Hot Drive Toy Hunt

View from inside a ND3 Miata next to a VW GTI, showing how mich smaller the Miata is

Today, around 10 am, I took the car out for a drive on a breezy 102°F day. I did this to search for a specific Megatron action figure that just came out and is hard to come by. I'm not the only 30-something dude that collects Transformers, ya' know, so I had my work cut out for me.

 

Thankfully, Dallas is just lousy with Targets. We have so many Targets it's concerning. We even got Super Targets. Do you have Super Targets in your neck of the woods? Probably not.

You know em and you hate em, it's Target, but Super

My trip took me down a long, four lane highway that is the only way out of town. So, even at 10am on a Tuesday, it was backed up, causing many stop-and-go shenanigans. This is opposite of the kind of driving the Miata is designed for, but she performed well.

 

Many say driving a stick in stop-go traffic sucks, but the car's light clutch and easy to use shifter were more than agreeable to me.

 

I turned the manual air conditioning to the coldest setting, "Max A/C", cranked the fans to full blast, and split the airflow between the lower and upper halves of the cabin.
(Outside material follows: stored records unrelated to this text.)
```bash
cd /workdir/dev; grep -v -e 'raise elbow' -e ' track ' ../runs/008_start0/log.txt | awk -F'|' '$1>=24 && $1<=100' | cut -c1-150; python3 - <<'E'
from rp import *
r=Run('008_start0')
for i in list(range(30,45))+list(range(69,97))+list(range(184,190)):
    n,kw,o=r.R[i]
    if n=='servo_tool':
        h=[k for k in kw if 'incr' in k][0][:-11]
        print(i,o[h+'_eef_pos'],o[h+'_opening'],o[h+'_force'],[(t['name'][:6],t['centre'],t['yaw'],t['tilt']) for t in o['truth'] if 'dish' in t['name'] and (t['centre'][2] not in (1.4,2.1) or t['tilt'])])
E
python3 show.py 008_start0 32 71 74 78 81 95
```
Oh, I also closed the vent furthest from the driver's seat because, well, I need that A/C more than the empty chair did. 

Compared to any other modern car, like my partner's big ol' Hyundai Palisade, the Miata does not cool the cabin nearly as quickly or get as cold. But it does cool it to warm-but-not-sweltering-hot levels within a couple of minutes.

Your back will stay moist for a while as air doesn't flow well through the seat, but you won't be sloppy wet from sweat anymore. After about 10 minutes of motoring, especially at highway speeds, the cabin cooled enough to where I could turn the fan speed down to about 50%. That saves my precious ears from extra noise. I have limp-wristed ears, you see. But really at that point, it's as comfy as any air-conditioned space could be under a Hot Texas Summer.

By the way, the Hyundai Palisade gets to that point of comfort in about 5 minutes, tops. And it had better since its beefier air compressor is hooked up to a stronger V6 engine and must cool up to 8 passengers all at once. Toss in the cooling seats function and, yeah, it is much better and efficient at keeping you dry and relaxed. 

 

And you might ask, "Why compare the two when they're completely different cars?". The answer is simple: comparing and contrasting is fun. Let's move on.

 

I pulled into Target #1's lot, and ah, would you look at that? A Miata-friend! With aplomb, I parked as close as I could and gave it a hearty ahoy matey. 

Parking near a very happy looking silver NC2 Miata 

The NC2 Miata owner wasn't anywhere to be seen, but I could still appreciate that it's probably the happiest looking generation so far and I adore it. It was much maligned back in the day for having a "clown smile" which is insane, but back then, every car was trying very hard to look very angry. I don't know why that was. 

 

But it was also a time of planking, Pumped Up Kicks, and eating in gastropubs that looked like 1940's industrial foundries. Things were weird, okay? 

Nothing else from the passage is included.